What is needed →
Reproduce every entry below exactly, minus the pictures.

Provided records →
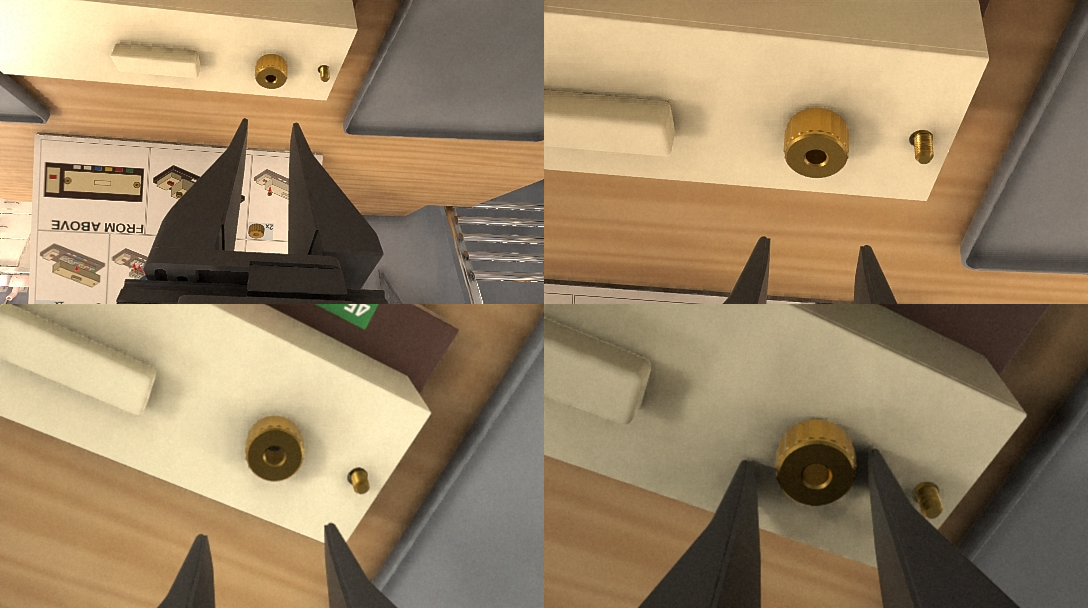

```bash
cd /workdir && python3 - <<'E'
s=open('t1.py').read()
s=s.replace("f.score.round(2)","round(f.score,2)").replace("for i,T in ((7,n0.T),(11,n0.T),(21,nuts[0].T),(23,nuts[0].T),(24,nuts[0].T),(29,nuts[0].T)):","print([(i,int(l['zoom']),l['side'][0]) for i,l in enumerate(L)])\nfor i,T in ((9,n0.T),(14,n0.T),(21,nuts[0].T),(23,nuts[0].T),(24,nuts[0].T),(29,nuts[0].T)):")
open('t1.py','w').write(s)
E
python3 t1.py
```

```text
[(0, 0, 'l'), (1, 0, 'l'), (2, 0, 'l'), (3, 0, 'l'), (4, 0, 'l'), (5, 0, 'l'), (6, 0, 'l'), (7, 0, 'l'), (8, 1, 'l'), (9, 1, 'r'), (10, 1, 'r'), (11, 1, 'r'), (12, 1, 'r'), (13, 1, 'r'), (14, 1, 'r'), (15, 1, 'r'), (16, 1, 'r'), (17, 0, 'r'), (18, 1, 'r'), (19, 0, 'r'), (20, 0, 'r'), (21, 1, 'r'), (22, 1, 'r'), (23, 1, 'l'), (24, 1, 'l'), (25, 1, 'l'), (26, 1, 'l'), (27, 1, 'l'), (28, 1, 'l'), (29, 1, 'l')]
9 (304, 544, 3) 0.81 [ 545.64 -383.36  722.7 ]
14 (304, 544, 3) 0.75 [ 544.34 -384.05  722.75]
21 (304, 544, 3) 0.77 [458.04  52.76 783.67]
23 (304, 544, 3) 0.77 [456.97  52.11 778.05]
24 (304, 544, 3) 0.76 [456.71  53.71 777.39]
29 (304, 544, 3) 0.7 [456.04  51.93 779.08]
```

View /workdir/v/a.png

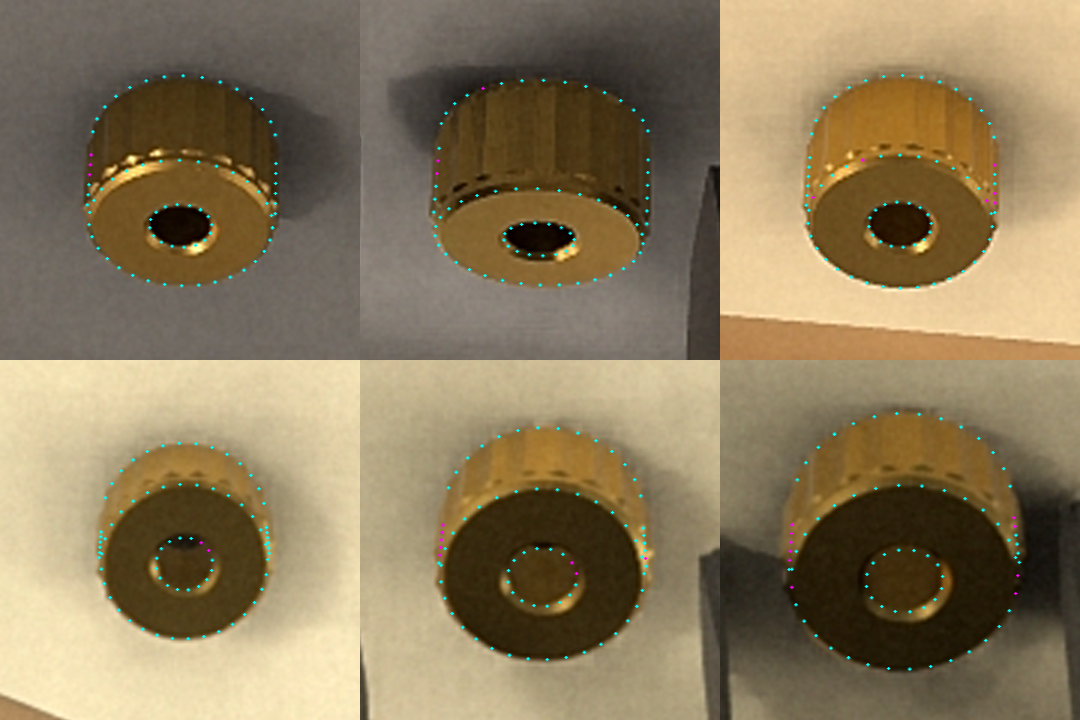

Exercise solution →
```bash
cd /workdir && python3 - <<'E'
s=open('t1.py').read()
s=s.replace("f.score.round(2)","round(f.score,2)").replace("for i,T in ((7,n0.T),(11,n0.T),(21,nuts[0].T),(23,nuts[0].T),(24,nuts[0].T),(29,nuts[0].T)):","print([(i,int(l['zoom']),l['side'][0]) for i,l in enumerate(L)])\nfor i,T in ((9,n0.T),(14,n0.T),(21,nuts[0].T),(23,nuts[0].T),(24,nuts[0].T),(29,nuts[0].T)):")
open('t1.py','w').write(s)
E
python3 t1.py
```

```text
[(0, 0, 'l'), (1, 0, 'l'), (2, 0, 'l'), (3, 0, 'l'), (4, 0, 'l'), (5, 0, 'l'), (6, 0, 'l'), (7, 0, 'l'), (8, 1, 'l'), (9, 1, 'r'), (10, 1, 'r'), (11, 1, 'r'), (12, 1, 'r'), (13, 1, 'r'), (14, 1, 'r'), (15, 1, 'r'), (16, 1, 'r'), (17, 0, 'r'), (18, 1, 'r'), (19, 0, 'r'), (20, 0, 'r'), (21, 1, 'r'), (22, 1, 'r'), (23, 1, 'l'), (24, 1, 'l'), (25, 1, 'l'), (26, 1, 'l'), (27, 1, 'l'), (28, 1, 'l'), (29, 1, 'l')]
9 (304, 544, 3) 0.81 [ 545.64 -383.36  722.7 ]
14 (304, 544, 3) 0.75 [ 544.34 -384.05  722.75]
21 (304, 544, 3) 0.77 [458.04  52.76 783.67]
23 (304, 544, 3) 0.77 [456.97  52.11 778.05]
24 (304, 544, 3) 0.76 [456.71  53.71 777.39]
29 (304, 544, 3) 0.7 [456.04  51.93 779.08]
```

View /workdir/v/a.png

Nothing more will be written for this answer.